First, you need to get dependencies for our mix project.
# Run this command at ~/UElixir/Server
mix deps.get # Get dependencies for mix project.
To connect to SQL database, you need to modify ~UElixir/config/config.ex.
use Mix.Config
config :logger,
backends: [:console],
compile_time_purge_level: :info
config :uelixir, UElixir.Database,
database: "uelixir_database",
username: "root",
password: "password",
hostname: "localhost"
config :uelixir, ecto_repos: [UElixir.Database]
Modify the username and password fields as your database admin account.
mix run --no-halt
- Build unity project.
- Run client.
- Login via information your account information.
Detailed explanation about this project on server side.
- Ranch : TCP acceptor pool.
- Jason : Fast json serializer.
- Ecto : SQL Database wrapper and query generator.
- MyXQL : MySQL driver.
- /config/config.ex : mix config file.
- /lib
- /model : data models.
- user.ex : schema definition for user account.
- /protocol : network modules of UElixir.
- authentication.ex : manages user connection information.
- channel.ex : manages user groups.
- listener.ex : handles TCP packet and message.
- message.ex : represents the message from clients to the server.
- response.ex : represents the response from the server to clients.
- application.ex : application entry to supervise other modules.
- database.ex : Ecto repository to MySQL.
- u_elixir.ex : represents the server.
- /model : data models.
- mix.exs : mix project.
application.ex
UElixir.Application is entry point of this mix project. There are a few options you can adjust.
- port : the port number for your network connection.
- time_step : the internal time to apply authoritative state to your clients in milliseconds.
- channel_count : the number of channels to separate user group. (NOT_IMPLEMENTED)
defmodule UElixir.Application do
use Application
def start(_type, _args) do
import Supervisor.Spec
port = System.get_env("port", "4000") |> String.to_integer()
time_step = System.get_env("time_step", "100") |> String.to_integer()
children = [
{UElixir, [port: port, time_step: time_step, channel_count: 1]},
UElixir.Database,
UElixir.Authentication,
]
opts = [strategy: :one_for_one, name: UElixir.Supervisor]
Supervisor.start_link(children, opts)
end
def stop(_) do
:ok
end
end
Supervisor runs children : UElixir, Database, Authentication modules.
u_elixir.ex
After UElixir.Application starts, UElixir module will be started. UElixir module runs channels and its listeners for each socket.
def init(port: port, time_step: time_step, channel_count: channel_count) do
channel_list = Enum.reduce(1..channel_count, %{}, fn channel_index, acc ->
{:ok, pid} = Channel.start_link(%{time_step: time_step, entity_states: %{}, user_list: %{}})

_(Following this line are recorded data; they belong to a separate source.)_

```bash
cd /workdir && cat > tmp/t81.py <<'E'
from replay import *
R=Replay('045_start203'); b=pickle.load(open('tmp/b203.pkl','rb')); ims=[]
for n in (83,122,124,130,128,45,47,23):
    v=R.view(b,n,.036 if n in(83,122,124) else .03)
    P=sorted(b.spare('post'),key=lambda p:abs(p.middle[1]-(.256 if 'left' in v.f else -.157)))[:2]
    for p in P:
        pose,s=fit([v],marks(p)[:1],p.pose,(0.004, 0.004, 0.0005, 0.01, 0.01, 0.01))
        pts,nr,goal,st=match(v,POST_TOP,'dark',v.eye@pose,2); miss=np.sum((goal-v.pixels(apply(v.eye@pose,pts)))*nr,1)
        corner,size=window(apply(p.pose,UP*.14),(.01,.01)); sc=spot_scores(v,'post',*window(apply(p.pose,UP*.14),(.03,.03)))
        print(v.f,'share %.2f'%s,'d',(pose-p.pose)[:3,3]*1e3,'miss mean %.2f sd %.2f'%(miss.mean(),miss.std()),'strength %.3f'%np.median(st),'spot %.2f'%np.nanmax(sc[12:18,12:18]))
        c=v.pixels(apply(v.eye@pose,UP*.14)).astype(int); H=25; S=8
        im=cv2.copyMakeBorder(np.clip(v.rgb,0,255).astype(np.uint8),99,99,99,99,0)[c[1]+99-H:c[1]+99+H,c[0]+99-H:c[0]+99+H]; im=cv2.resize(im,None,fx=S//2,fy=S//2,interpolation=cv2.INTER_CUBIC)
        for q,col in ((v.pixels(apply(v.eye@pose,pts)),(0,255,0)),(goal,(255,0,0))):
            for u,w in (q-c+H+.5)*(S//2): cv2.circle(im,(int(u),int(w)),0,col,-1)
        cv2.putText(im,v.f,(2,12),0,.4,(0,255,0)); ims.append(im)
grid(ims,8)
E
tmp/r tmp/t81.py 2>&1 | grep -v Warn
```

Map.put_new(acc, channel_index, pid)
end)
:ranch.start_listener(make_ref(), :ranch_tcp, [port: port], UElixir.Listener, [])
start_tick(time_step)
{:ok, %{tick: 0, time_step: time_step, channel_list: channel_list}}
end
listener.ex
This is the key part of TCP communication.
defmodule UElixir.Listener do
require Logger
use GenServer
@behaviour :ranch_protocol
alias UElixir.{Message, Response, Authentication, Channel}
# Client API
def start_link(ref, _socket, transport, opts) do
pid = :proc_lib.spawn_link(__MODULE__, :init, [{ref, transport, opts}])
{:ok, pid}
end
# Server API
def init({ref, transport, _}) do
Logger.info("Starts protocol")
{:ok, socket} = :ranch.handshake(ref)
:ok = transport.setopts(socket, active: true, nodelay: true)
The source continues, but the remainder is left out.